Homemade ice cream isn’t just a fun project that ends with a bowl of your favorite sweet treat. It’s also the ultimate dessert to break out when you host summertime get-togethers. Everyone will be excited — we all do scream for ice cream, after all — and you’ll get to enjoy the spotlight of having made it. DIY ice cream allows you to get creative with your flavors as there are so many ingredients you can use in homemade ice cream, from fruit, cereal, and cake pieces to caramel, jam, and liqueur. Our personal favorite is candy — there are dozens of different texture and flavor possibilities. You can have fun with it, but keep in mind the right way to add mix-ins to your ice cream, and, most importantly, that some candies don’t do so well in ice cream.

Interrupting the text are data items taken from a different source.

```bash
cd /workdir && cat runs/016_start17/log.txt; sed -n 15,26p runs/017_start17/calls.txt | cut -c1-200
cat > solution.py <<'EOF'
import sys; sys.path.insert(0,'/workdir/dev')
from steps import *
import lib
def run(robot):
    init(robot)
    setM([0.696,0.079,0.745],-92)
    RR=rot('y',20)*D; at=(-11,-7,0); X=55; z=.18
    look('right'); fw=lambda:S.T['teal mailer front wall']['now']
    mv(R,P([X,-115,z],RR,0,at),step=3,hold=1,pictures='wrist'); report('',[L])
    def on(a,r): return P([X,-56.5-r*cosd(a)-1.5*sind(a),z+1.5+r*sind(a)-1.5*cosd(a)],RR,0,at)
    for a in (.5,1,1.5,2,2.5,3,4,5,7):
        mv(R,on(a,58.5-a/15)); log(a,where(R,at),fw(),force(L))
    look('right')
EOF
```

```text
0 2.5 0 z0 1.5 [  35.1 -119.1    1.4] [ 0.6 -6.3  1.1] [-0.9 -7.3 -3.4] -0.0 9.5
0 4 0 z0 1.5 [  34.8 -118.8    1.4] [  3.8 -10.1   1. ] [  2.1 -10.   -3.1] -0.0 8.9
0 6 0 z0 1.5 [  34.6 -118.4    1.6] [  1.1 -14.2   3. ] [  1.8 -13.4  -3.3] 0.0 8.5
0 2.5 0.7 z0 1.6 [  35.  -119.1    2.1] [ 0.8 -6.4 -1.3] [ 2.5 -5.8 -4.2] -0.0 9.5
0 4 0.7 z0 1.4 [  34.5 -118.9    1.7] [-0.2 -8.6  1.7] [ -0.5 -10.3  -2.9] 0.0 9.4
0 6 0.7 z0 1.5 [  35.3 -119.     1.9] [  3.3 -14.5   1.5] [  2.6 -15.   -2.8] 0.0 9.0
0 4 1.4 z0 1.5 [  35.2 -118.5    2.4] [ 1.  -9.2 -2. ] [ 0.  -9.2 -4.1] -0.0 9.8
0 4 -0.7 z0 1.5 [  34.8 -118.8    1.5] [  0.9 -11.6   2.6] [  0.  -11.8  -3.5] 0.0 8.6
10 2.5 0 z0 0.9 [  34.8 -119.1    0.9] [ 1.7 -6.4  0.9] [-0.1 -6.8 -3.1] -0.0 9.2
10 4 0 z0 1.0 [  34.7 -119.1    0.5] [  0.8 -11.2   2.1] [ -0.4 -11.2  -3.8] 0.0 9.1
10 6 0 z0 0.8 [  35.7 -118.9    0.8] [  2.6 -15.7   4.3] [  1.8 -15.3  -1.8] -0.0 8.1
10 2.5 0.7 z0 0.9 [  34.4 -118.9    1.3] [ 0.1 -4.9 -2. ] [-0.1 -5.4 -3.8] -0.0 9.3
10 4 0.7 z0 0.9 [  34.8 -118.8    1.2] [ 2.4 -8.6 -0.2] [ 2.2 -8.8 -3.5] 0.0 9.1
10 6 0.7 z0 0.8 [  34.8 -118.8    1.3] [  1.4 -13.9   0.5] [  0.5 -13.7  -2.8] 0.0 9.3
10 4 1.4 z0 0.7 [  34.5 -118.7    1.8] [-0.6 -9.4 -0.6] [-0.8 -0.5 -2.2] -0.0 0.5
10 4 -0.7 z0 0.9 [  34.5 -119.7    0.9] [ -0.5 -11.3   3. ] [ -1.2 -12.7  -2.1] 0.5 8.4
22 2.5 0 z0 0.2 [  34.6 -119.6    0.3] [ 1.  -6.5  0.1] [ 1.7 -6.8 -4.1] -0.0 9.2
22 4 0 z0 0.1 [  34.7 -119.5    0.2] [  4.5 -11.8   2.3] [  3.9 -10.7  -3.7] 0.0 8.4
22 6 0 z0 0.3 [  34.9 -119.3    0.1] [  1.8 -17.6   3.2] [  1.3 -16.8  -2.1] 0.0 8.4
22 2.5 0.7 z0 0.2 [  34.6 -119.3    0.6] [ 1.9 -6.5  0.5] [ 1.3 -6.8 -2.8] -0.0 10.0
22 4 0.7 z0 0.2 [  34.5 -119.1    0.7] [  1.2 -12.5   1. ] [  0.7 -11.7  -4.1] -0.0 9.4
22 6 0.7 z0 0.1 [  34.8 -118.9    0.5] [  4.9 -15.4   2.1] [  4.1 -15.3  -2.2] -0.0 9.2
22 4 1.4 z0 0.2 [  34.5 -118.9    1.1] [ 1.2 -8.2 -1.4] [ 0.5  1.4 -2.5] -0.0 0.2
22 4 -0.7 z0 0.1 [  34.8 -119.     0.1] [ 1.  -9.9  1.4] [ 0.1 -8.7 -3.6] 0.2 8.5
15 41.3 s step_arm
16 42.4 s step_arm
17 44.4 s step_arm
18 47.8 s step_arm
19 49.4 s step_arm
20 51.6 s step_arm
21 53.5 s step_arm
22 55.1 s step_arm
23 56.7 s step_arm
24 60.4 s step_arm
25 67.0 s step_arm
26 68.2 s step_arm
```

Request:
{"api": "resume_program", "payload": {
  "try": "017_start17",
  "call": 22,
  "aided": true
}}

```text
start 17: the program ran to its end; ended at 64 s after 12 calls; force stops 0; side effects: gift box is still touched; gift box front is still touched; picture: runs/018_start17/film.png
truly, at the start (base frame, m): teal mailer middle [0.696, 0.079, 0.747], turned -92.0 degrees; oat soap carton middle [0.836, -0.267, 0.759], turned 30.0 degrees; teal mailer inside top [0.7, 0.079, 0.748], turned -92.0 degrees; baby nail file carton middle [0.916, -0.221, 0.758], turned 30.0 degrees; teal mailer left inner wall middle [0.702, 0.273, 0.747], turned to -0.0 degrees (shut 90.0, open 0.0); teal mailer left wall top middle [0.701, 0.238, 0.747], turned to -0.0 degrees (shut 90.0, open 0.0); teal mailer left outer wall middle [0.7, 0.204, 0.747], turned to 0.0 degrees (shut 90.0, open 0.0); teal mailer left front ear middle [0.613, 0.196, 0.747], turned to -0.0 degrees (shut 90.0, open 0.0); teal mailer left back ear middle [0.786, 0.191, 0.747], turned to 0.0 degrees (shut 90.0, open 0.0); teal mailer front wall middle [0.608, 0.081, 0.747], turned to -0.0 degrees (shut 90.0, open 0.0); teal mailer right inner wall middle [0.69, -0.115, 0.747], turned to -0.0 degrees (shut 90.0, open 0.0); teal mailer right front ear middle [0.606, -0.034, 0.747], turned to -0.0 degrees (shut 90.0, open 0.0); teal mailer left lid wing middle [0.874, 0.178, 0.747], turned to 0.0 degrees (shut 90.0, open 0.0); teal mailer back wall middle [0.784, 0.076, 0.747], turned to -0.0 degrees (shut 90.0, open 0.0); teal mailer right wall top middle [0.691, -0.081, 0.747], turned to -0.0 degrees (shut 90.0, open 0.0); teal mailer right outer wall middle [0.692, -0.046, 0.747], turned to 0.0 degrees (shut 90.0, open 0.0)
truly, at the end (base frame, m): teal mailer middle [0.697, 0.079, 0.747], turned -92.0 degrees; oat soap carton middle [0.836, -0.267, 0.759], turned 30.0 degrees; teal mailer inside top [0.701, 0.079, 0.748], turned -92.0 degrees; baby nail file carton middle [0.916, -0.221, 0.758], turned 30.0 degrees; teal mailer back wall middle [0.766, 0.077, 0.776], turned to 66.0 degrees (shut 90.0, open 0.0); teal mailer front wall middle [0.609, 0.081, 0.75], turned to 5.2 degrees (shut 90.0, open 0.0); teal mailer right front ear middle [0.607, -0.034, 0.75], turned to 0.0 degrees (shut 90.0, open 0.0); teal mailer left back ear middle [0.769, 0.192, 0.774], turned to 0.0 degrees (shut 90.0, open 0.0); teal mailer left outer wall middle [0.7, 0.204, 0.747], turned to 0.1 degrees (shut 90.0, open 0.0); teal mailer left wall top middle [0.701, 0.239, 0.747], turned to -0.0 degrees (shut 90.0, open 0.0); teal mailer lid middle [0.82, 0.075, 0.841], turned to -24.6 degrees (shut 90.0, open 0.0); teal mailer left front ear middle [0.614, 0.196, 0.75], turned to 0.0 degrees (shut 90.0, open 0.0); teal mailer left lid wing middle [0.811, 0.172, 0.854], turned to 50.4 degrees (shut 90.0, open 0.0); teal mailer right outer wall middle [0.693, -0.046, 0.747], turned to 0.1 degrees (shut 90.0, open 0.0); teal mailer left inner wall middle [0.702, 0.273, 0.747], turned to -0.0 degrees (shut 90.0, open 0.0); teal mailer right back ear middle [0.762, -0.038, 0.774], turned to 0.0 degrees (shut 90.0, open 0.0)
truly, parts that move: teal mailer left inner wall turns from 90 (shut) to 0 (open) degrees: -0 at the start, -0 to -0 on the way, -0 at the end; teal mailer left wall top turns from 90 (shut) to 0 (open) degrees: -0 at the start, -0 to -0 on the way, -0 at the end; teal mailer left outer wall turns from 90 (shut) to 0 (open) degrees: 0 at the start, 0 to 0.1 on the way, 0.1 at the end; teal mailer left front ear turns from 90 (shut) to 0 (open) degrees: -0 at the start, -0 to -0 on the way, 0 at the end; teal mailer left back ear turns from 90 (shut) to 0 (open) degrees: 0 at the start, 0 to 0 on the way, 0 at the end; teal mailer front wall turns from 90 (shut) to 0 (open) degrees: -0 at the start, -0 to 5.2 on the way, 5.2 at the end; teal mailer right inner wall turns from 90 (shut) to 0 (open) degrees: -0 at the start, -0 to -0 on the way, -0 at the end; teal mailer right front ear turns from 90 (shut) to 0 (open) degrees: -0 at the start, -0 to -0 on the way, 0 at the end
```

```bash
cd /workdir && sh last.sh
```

Hard candy could be downright harmful to crunch down on. You might think of pulverizing it into a fruity crumb coating, but it tends to crush into jagged shards instead — ouch. Anything gummy, from Sour Patch Kids to Tootsie Rolls, is already chewy and will get downright challenging when it hardens in frigid temperatures. Same goes for caramel candies — caramel sauce, yes, but hard caramels, no — unless you’ve got your dentist on speed dial. Essentially, think about texture. You want pleasant toothsome-ness, crispness, crunch, and creaminess, with nothing rock-hard or tough.
Good candy-dates for your ice cream
Ruling out potentially tooth-shattering hard candies first, followed by unpleasantly chewy gummies, what candies are appealing ice cream mix-in contenders? Most chocolates are fair game, from the most popular bars to smaller bits like M&M’s and Reese’s Pieces. In fact, most of your options will fall in the chocolate wheelhouse — it’s more about considering their fillings and what flavor of ice cream you’re making. Pretty much anything will work with the creamy and delicious, yet relatively neutral vanilla. You may want to assign richer chocolate here and focus on lighter options with other elements for chocolate ice cream, like Kit Kats or Whoppers. Reese’s Peanut Butter Cups jazz up vanilla but might be too much for peanut butter ice cream — a PayDay bar would bring in peanut crunch and sweet and salty caramel.
M&M’s and Kit Kats come in so many varieties, you could get your ice cream flavor ideas from them. The best M&M’s candy is obviously the pretzel variety; it will bring sweet milk chocolate, the crunch of the pretzels and its shell, and some salt to any flavor. Of the best Kit Kat flavors — many of which are from Japan — just imagine how good Café Au Lait would be in coffee ice cream, or Strawberry Gateau in strawberry, or Duos Mint and Chocolate in mint. For the ultimate of-the-moment move, make your own Dubai chocolate and mix it into pistachio ice cream.